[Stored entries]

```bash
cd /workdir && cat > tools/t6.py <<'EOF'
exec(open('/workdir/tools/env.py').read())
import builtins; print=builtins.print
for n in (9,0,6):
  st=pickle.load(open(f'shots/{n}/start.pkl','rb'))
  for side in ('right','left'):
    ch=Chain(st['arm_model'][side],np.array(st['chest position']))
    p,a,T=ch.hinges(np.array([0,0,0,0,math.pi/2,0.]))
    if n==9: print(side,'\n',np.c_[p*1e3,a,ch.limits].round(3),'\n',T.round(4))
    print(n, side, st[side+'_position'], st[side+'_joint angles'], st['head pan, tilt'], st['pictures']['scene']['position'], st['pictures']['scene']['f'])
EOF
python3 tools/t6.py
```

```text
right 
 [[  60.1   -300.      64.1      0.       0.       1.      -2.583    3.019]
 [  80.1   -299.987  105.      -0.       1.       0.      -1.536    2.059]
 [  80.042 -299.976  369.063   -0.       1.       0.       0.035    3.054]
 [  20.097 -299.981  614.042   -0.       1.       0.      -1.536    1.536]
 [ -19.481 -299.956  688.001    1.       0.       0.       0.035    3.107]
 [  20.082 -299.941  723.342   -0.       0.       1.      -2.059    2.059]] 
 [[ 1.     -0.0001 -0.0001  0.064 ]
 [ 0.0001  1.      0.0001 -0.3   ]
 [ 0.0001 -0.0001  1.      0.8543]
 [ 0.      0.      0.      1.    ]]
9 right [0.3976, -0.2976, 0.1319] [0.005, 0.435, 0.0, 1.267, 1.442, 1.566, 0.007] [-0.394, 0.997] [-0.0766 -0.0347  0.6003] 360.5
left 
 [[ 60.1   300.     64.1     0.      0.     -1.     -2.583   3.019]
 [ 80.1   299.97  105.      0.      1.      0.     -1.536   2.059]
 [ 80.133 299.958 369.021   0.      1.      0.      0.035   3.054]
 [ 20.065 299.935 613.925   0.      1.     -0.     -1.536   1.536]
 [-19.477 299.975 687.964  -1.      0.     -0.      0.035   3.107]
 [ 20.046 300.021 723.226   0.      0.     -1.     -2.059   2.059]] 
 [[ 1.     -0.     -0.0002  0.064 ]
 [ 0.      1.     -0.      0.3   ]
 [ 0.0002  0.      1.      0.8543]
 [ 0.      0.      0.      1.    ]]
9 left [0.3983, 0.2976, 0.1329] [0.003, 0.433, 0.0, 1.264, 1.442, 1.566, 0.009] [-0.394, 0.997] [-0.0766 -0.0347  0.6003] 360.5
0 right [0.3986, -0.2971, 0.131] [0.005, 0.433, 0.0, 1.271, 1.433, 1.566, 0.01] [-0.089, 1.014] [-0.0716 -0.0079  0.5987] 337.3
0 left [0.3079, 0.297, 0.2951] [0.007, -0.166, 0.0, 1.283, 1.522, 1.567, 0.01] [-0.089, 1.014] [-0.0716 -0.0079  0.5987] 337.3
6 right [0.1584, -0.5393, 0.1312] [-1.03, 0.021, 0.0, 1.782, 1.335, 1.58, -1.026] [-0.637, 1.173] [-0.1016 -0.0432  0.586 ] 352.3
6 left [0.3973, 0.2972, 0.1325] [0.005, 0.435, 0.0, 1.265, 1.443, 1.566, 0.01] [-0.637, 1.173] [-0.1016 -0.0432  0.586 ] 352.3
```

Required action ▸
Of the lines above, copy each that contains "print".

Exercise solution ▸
import builtins; print=builtins.print
    if n==9: print(side,'\n',np.c_[p*1e3,a,ch.limits].round(3),'\n',T.round(4))
    print(n, side, st[side+'_position'], st[side+'_joint angles'], st['head pan, tilt'], st['pictures']['scene']['position'], st['pictures']['scene']['f'])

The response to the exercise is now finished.